In a few hours I’ll be heading out to Seattle, which is weird considering up until January I’d only been once in my life despite living 170 miles away for a huge chunk of my life. And just for a long weekend, which I now slightly regret booking on a semi-whim. If you’re going to fly 6+ hours, you need at least four nights (and I can’t figure out why 6 looked good but four seemed appropriate in the same sentence–I’ve always struggled with copy-editing and consistency despite being a stickler about so many other things) but I was concerned about work and shirking. What I really need is six solid months off. I’m trying to figure that one out. Anyway, the only way to have a long distance relationship is to see each other in person every so often, hence Seattle, as a getaway for both parties.

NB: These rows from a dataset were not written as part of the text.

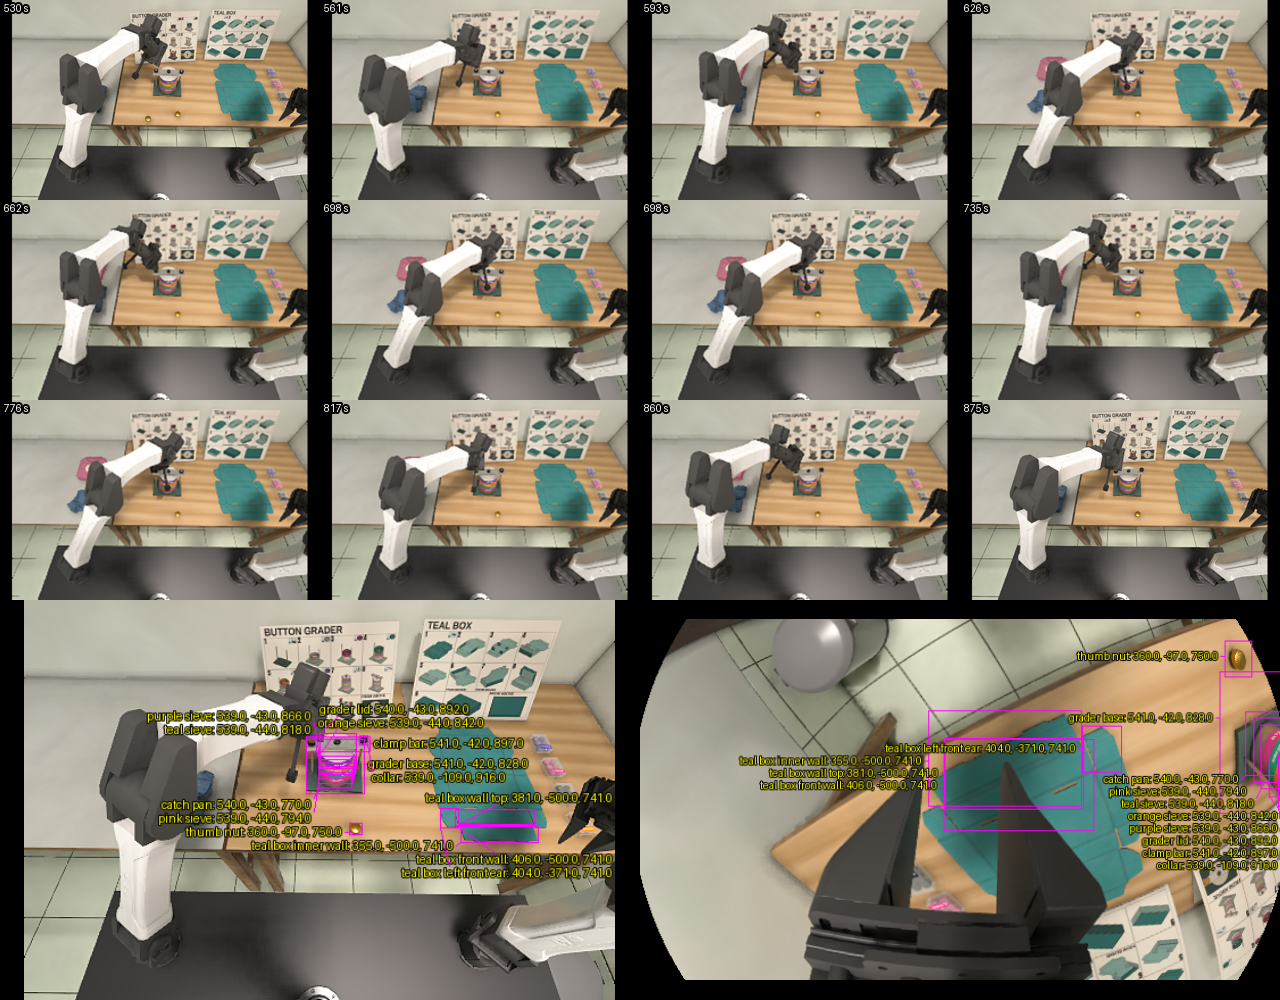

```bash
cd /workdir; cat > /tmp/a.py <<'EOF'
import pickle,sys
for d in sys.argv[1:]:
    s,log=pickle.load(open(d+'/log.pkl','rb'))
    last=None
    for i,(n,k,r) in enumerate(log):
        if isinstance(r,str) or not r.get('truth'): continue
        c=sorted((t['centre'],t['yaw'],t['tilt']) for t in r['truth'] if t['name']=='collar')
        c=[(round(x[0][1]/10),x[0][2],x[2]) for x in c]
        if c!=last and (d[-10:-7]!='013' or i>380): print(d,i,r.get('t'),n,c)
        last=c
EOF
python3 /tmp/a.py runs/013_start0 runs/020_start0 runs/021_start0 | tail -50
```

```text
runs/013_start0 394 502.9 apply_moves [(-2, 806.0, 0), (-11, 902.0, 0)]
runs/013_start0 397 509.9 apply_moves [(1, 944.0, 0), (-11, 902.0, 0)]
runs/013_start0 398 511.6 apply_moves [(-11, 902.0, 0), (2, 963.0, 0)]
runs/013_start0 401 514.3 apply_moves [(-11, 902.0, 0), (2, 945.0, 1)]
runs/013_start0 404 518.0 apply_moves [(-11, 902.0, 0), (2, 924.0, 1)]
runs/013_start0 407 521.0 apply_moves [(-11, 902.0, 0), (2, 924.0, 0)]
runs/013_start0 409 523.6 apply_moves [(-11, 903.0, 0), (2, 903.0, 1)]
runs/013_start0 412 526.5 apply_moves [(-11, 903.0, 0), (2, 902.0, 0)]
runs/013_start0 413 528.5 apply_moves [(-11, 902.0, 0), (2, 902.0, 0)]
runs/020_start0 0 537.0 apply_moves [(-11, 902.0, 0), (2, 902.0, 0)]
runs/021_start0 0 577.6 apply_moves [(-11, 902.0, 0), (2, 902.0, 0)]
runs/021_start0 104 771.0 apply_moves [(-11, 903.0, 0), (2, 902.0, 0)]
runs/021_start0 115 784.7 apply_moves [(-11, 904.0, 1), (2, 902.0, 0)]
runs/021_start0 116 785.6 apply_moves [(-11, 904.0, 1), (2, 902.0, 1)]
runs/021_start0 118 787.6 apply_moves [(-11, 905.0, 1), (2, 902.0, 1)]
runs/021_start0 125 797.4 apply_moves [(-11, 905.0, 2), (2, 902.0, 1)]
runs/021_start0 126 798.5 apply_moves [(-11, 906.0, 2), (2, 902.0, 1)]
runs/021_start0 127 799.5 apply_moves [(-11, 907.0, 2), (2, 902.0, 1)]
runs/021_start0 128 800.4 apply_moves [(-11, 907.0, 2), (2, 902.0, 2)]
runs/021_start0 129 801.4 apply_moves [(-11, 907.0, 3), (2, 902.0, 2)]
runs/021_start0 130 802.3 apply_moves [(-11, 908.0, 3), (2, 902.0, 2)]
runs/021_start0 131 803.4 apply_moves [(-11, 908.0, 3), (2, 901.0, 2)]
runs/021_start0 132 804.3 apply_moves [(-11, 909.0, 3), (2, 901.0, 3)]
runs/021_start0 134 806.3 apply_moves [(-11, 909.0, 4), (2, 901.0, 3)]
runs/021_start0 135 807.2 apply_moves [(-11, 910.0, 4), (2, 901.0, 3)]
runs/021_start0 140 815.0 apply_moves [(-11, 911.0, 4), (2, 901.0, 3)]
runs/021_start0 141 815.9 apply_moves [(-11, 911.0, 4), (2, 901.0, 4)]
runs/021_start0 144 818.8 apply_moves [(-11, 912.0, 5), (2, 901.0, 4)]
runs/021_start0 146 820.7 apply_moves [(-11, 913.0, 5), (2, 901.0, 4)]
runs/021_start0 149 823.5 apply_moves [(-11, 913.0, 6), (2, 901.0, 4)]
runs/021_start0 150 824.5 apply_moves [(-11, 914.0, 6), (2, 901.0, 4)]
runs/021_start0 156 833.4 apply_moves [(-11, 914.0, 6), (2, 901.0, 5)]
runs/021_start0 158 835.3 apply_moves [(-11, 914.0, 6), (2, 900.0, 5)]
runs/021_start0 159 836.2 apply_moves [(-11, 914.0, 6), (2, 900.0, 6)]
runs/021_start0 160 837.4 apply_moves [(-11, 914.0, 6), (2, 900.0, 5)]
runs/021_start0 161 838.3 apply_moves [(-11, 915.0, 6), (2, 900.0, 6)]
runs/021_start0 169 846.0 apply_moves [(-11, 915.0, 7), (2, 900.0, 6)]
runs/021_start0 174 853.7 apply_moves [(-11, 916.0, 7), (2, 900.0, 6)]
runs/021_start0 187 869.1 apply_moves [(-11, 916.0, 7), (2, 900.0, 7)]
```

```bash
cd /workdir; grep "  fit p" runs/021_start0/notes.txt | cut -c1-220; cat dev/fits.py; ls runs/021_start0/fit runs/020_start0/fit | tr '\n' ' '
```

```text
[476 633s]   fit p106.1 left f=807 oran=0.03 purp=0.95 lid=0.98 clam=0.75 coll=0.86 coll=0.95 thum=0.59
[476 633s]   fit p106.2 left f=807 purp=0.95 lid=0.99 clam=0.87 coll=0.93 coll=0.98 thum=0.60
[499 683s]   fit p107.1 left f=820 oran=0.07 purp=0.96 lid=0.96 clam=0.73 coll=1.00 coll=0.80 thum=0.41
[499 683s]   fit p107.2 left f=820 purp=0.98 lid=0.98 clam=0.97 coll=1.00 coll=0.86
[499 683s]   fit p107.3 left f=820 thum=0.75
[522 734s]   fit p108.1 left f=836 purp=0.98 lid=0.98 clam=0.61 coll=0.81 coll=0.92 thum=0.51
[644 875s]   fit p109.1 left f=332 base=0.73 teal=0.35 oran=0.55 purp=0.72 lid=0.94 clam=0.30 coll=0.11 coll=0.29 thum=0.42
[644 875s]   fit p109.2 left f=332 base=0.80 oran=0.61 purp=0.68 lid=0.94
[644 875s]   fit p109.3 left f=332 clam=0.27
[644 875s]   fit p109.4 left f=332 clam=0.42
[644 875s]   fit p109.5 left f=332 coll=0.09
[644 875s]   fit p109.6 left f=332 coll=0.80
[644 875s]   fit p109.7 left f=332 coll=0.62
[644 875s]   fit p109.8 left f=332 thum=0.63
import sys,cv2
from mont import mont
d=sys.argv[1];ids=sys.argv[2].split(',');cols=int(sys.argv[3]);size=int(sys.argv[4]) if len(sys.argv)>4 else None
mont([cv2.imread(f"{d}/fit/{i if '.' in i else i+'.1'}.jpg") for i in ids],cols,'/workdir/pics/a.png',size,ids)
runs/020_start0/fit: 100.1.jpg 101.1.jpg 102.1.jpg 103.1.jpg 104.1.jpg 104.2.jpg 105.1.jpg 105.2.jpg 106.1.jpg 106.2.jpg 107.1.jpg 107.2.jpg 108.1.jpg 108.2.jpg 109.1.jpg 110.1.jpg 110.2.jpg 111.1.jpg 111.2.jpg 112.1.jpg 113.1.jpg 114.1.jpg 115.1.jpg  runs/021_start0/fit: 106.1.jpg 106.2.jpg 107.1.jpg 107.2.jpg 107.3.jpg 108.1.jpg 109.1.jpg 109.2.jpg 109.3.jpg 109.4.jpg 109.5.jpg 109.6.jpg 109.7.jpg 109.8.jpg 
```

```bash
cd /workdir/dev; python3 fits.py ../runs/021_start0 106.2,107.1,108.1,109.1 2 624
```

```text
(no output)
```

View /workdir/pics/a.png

I’m not sure I’ve stated this definitively in any other forum, but it’s fairly (haha, that doesn’t sound very definitive) likely that I will move back to Portland within 2-3 years. Saying it aloud (ok, typing in a Google doc) makes it seem more so. It’s also relaxing to have a vision, even if shaky. (I had never noticed what an insane planner I am, i.e. J on the stupid Meyers-Briggs. I just can’t chill out without solidity and tangible answers. It’s noticeable especially since 90% of my friends and loved ones are total last-minute, see-what-comes P’s.) In a little over two years I will be have been in NYC 20 years. That’s pretty substantial. I just wish I could sublet my apartment, not as an escape route but because prices have already risen in the year and a half I’ve lived in Queens. It’s the only investment I’ve ever made.
The 20-year mark is arbitrary and circumstantial, by the way, even though I love tidiness. I’m not sure that I would’ve stayed in NYC this long at all if it were completely up to me. It recently occurred to me that 14 of my 18 years here were in a relationship with the same person, so I’ve experienced NYC is a really specific way (um, with dishwashers, washer and dryers, and cars). It’s possible that I’ve overstayed. I do that. With relationships. With jobs. I never used to. For a while I was going crazy about losing my 30s. That’s not really true at all. A lot of necessary stuff happened in ten years. It’s good melodrama, though.
I recall as long ago as 2003, thinking about moving to the Bay Area. This was before James and I moved in together and I finished grad school. That would’ve been a totally different direction. I actually don’t like the Bay Area that much, though, despite thinking I should have some natural affinity since I was born there. It feels dank and heavy.
I wanted to move to another country for years, even if temporary, when my job still allowed remote work from anywhere and I was in in a relationship with someone whose company had offices in Hong Kong and Singapore. (London, Budapest, and Monterrey too, but I was less interested in living those places, though still wish I got to visit that part of Mexico because even though it’s kind of dangerous it’s also where a lot of American chains locate–I’d risk kidnapping to try a south-of-the-border P.F. Chang’s.)
Anyway, I’m not losing my 40s even though the first few years whipped by at an alarming rate. (I should probably stop watching so much TV and sleeping until 8:30am on weekdays. Unrelated: I haven’t had a single recreational cigarette in over a month so maybe that will bolster my longevity and focus. I do love smoking on vacations, though, so this weekend will be a test.) A plan is forming. Action will be taken. 2018? I can handle it.